A Chesapeake Energy Corp. subsidiary on Friday was fined $600,000 and placed on probation for two years after pleading guilty in federal court to violating the Clean Water Act (CWA) in order to build a roadway to a natural gas drilling site in northern West Virginia.

U.S. Attorney William Ihlenfeld II of the Northern District of West Virginia said Chesapeake Appalachia LLC pleaded guilty to discharging 60 tons of crushed stone and gravel into Blake Fork in Wetzel County at least three different times in December 2008. Chesapeake then spread the material in the stream to create a roadway to improve access to a drilling site.

“The defendant illegally filled at least three sensitive wetlands; in one instance, obliterating a natural waterfall,” said Environmental Protection Agency Special Agent David G. McLeod Jr., who leads the agency’s criminal enforcement program in West Virginia. “This plea agreement demonstrates that those who illegally fill in or destroy these essential natural resources will be prosecuted.”

Chesapeake agreed to pay a $200,000 fine for each of the three convictions and serve court-supervised probation for two years.
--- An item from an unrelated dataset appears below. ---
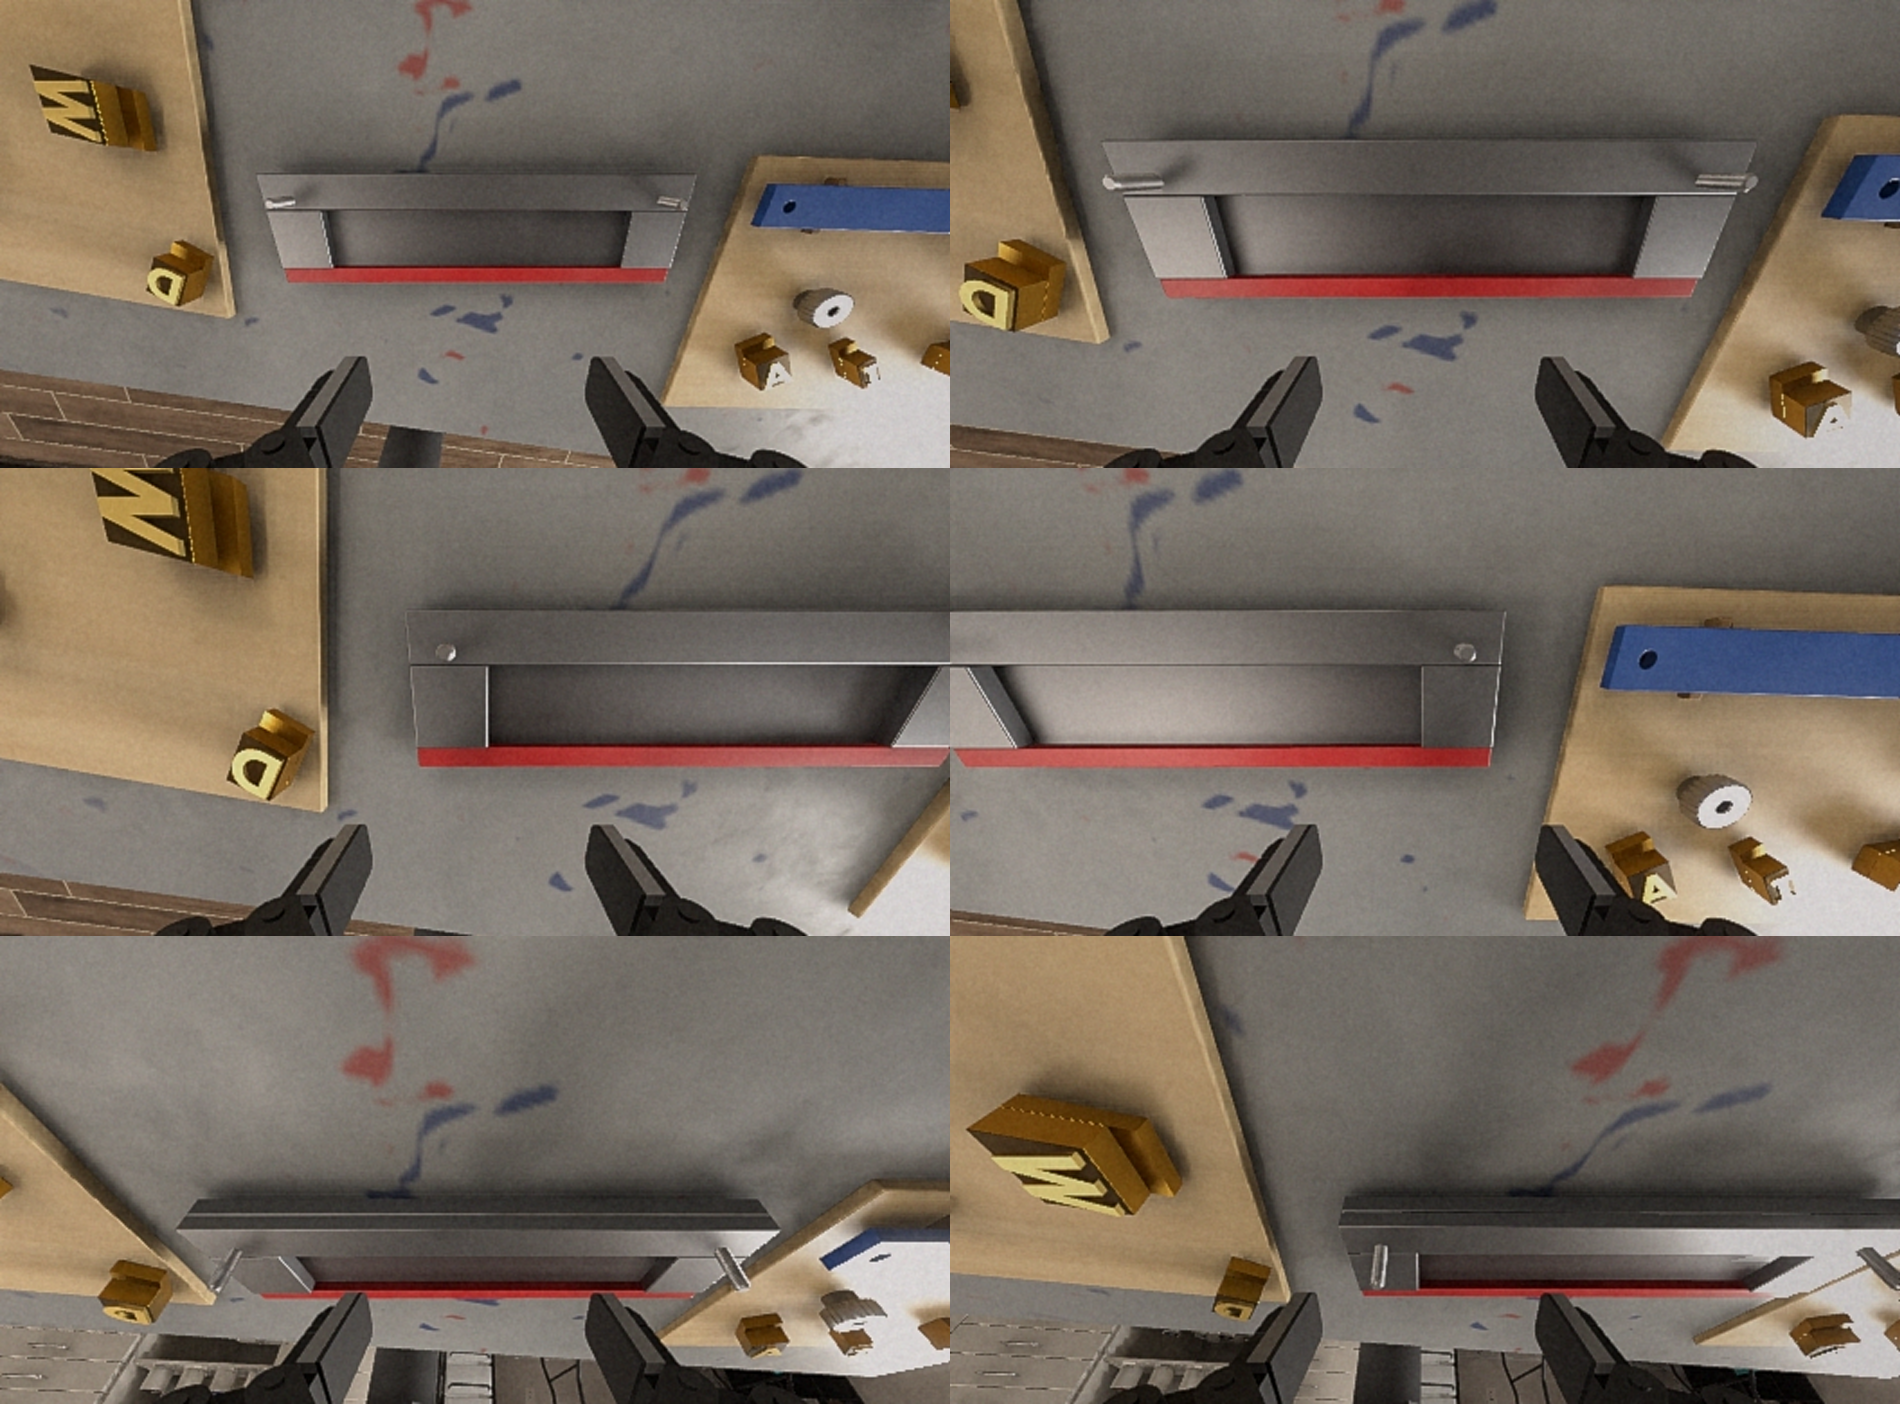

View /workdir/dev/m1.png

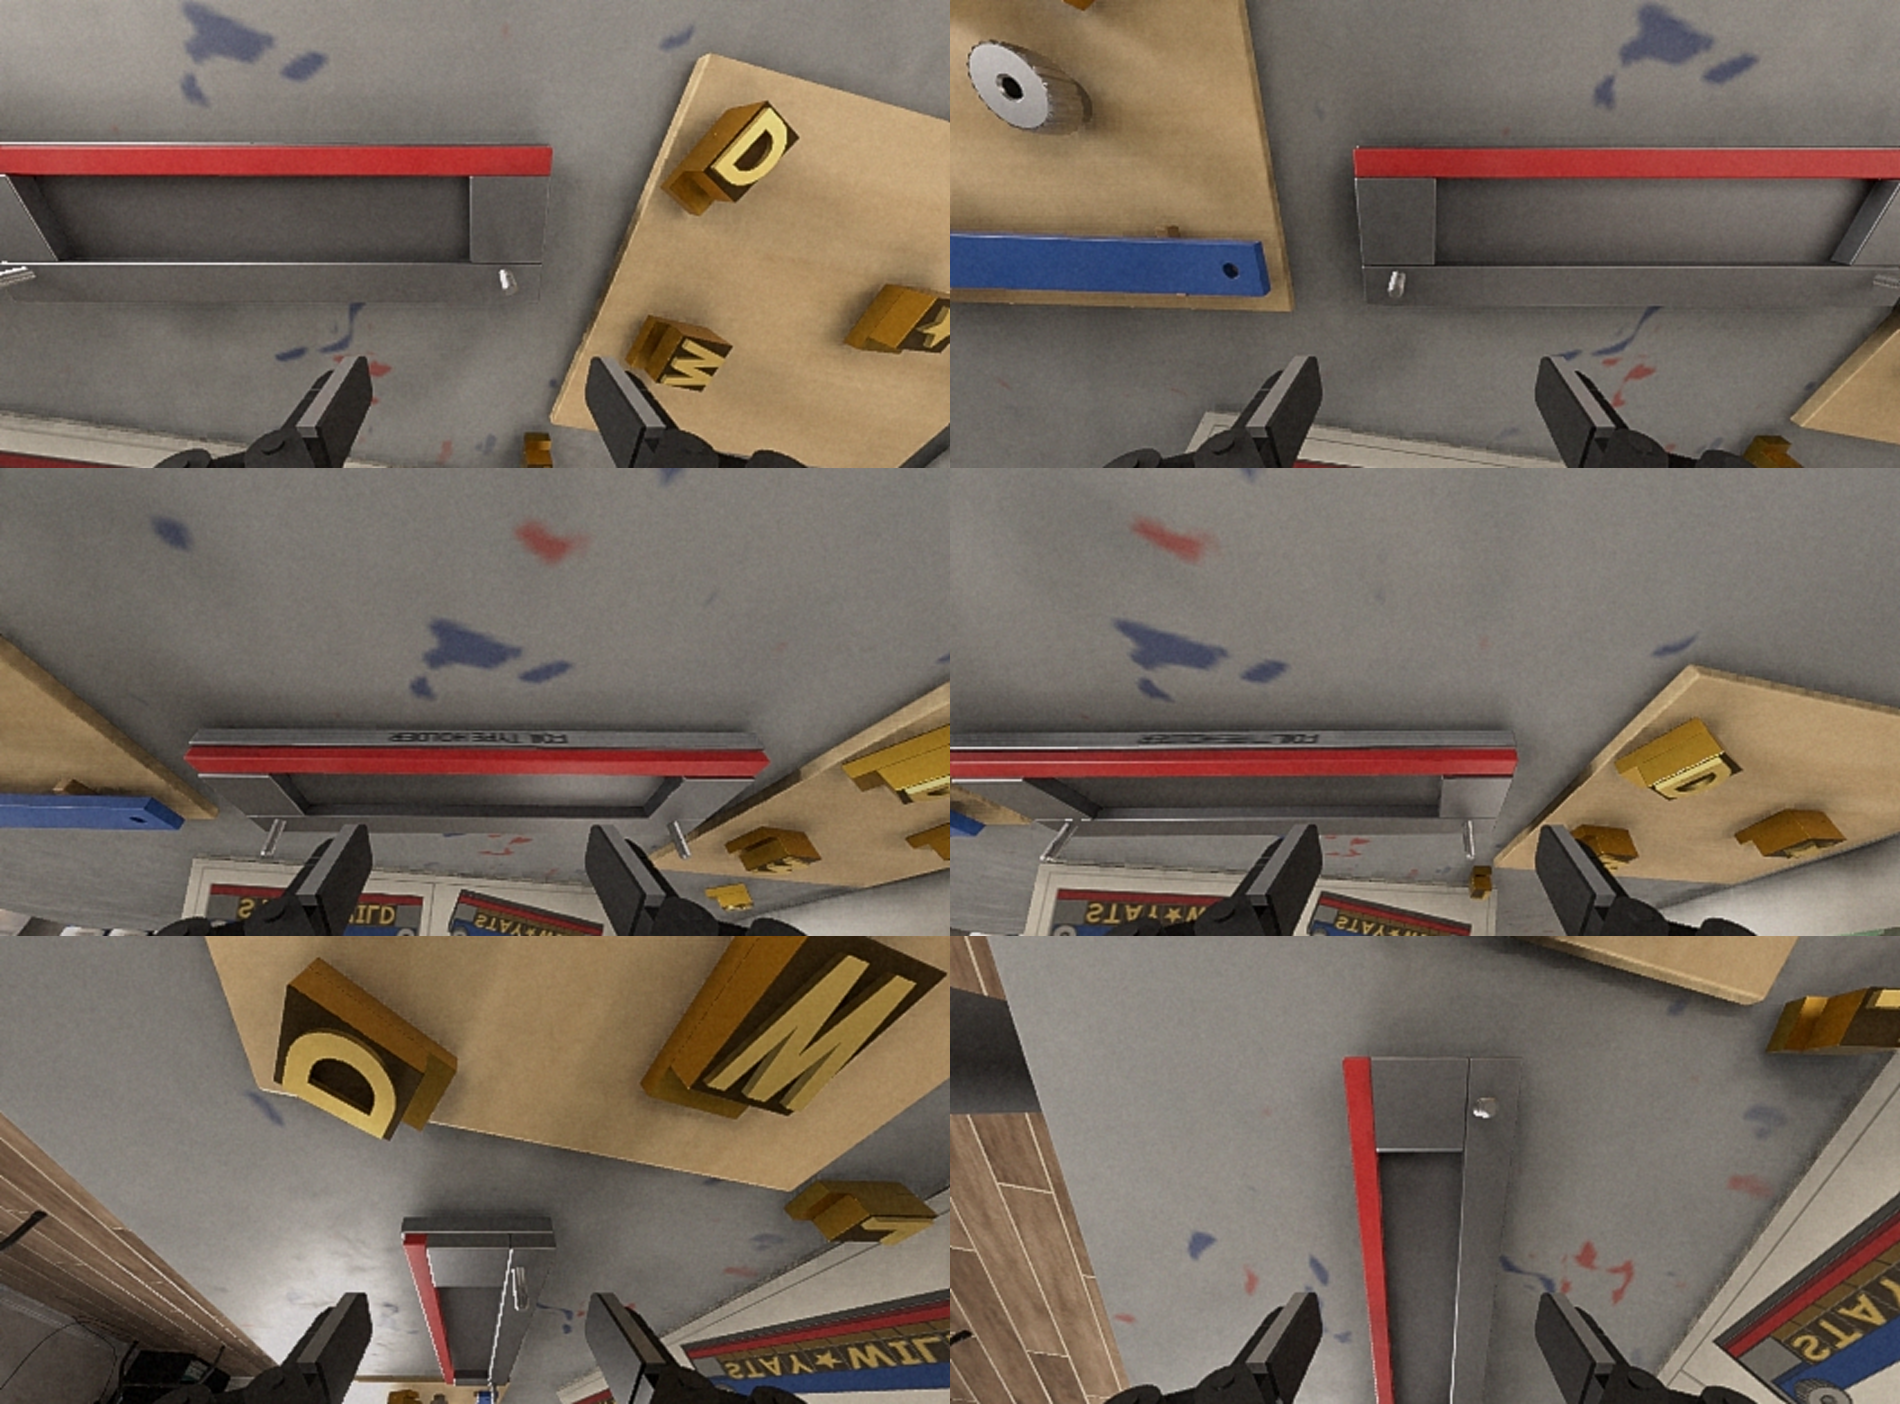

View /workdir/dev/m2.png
Separate violations committed by Chesapeake in conjunction with impoundments built in Marshall and Wetzel counties are to be addressed by civil penalties and not through criminal charges, the U.S. Attorney’s office stated.
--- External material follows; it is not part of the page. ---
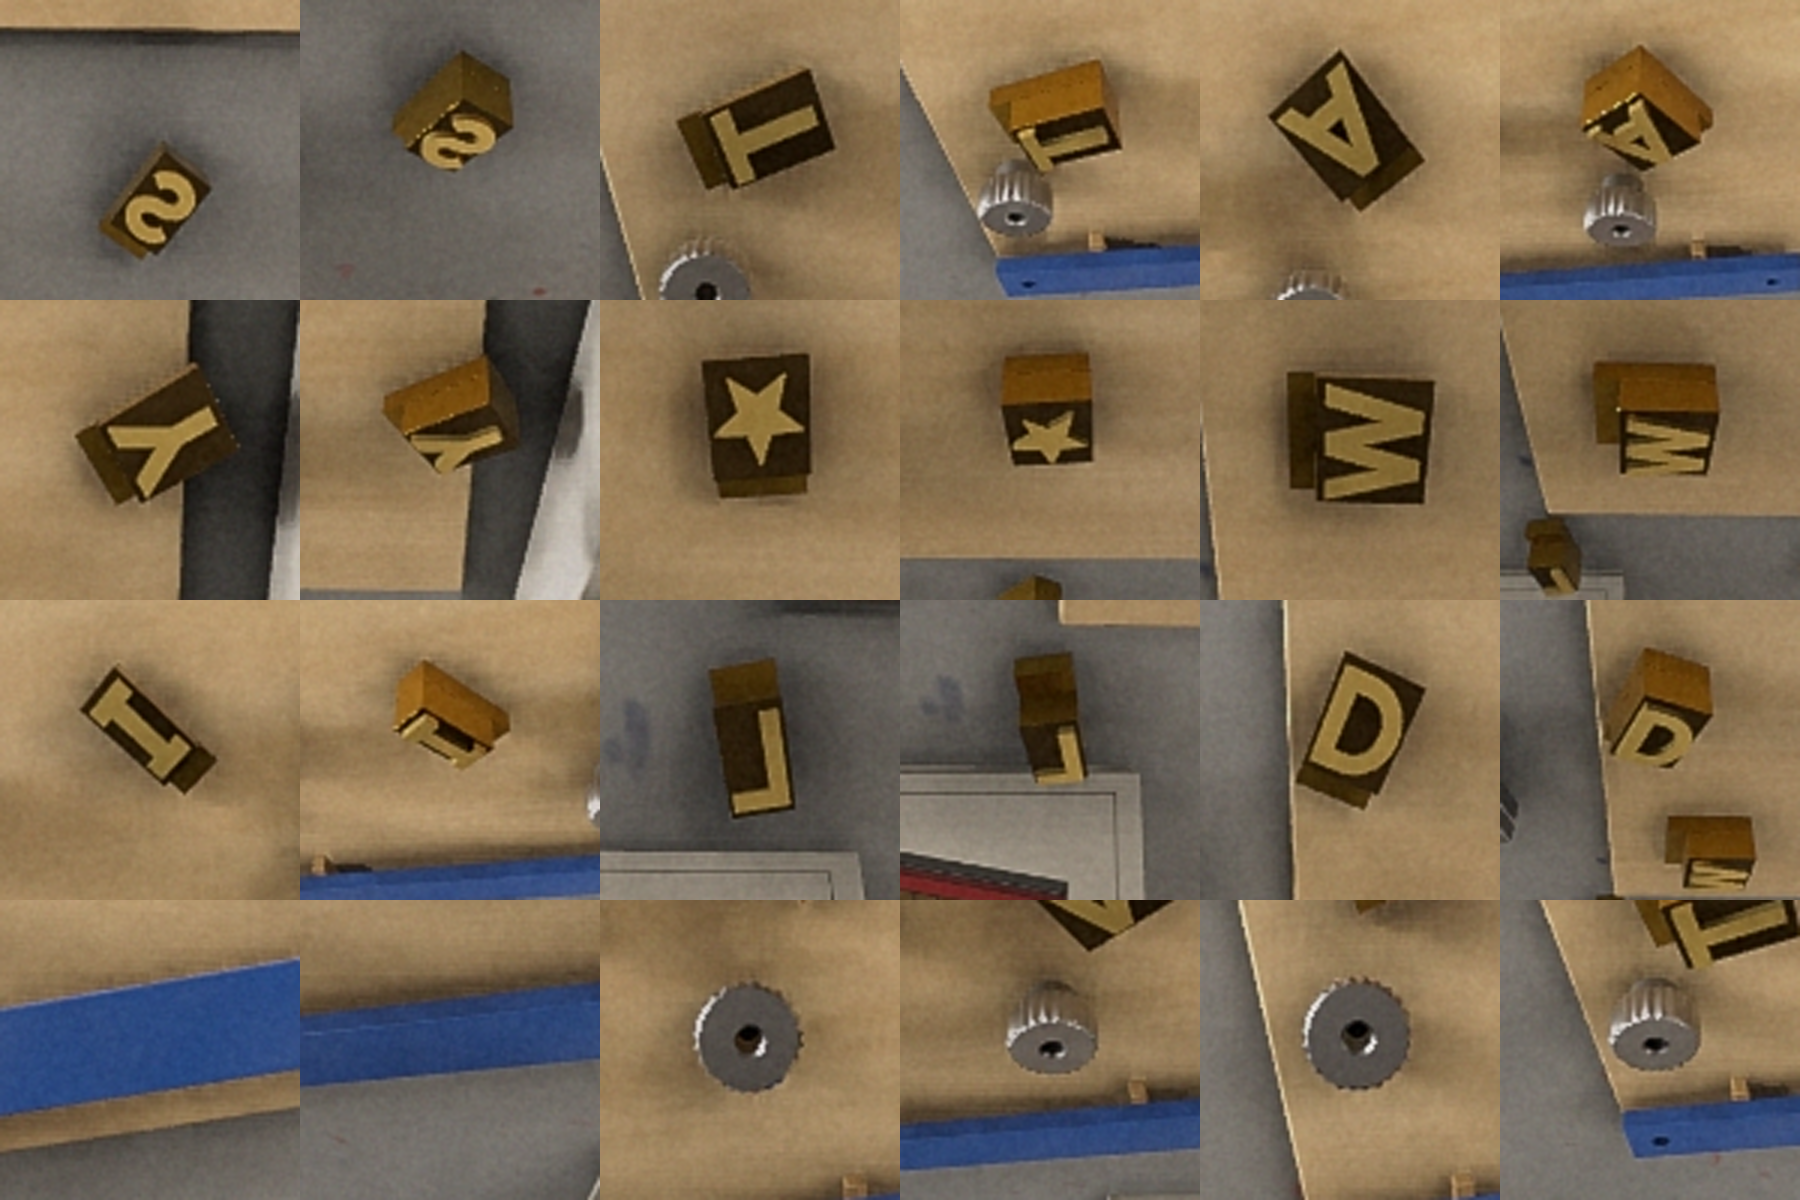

Last year the Marcellus Shale-based Chesapeake unit was temporarily barred from removing soil from an impoundment in Wetzel County (see Shale Daily, April 15, 2011). The court order followed a lawsuit filed in 2010 regarding drilling waste that apparently had been dumped in the drilling waste pit near New Martinsville, WV.

Unless a permit has been issued by the U.S. Army Corps of Engineers, discharges of dredged or fill material are prohibited into U.S. waters, under Section 404 of the CWA.

“Chesapeake violated the Clean Water Act when, in 2008, it selected the location for an access road to a site associated with its drilling activities, hired construction contractors to discharge and spread rock and gravel in Blake Fork in order to develop access to the Hohman Pit, and supervised and directed the work of the construction contractors,” Ihlenfeld said. “These contractors hired by Chesapeake discharged gravel from dump trucks into Blake Fork, also known as Blake Run, on at least three separate and distinct occasions.”

The contractors, who were supervised by a Chesapeake employee, “subsequently used bulldozers to spread the 60 tons of gravel in Blake Fork to develop access to the Hohman Pit in order to facilitate Marcellus Shale gas drilling activities. Chesapeake failed to obtain a Clean Water Act permit prior to this discharge.”

Chesapeake Appalachia officials confirmed the plea agreement and said in cooperation with the Corps and the EPA, they had removed the gravel under an approved restoration plan and restored the site.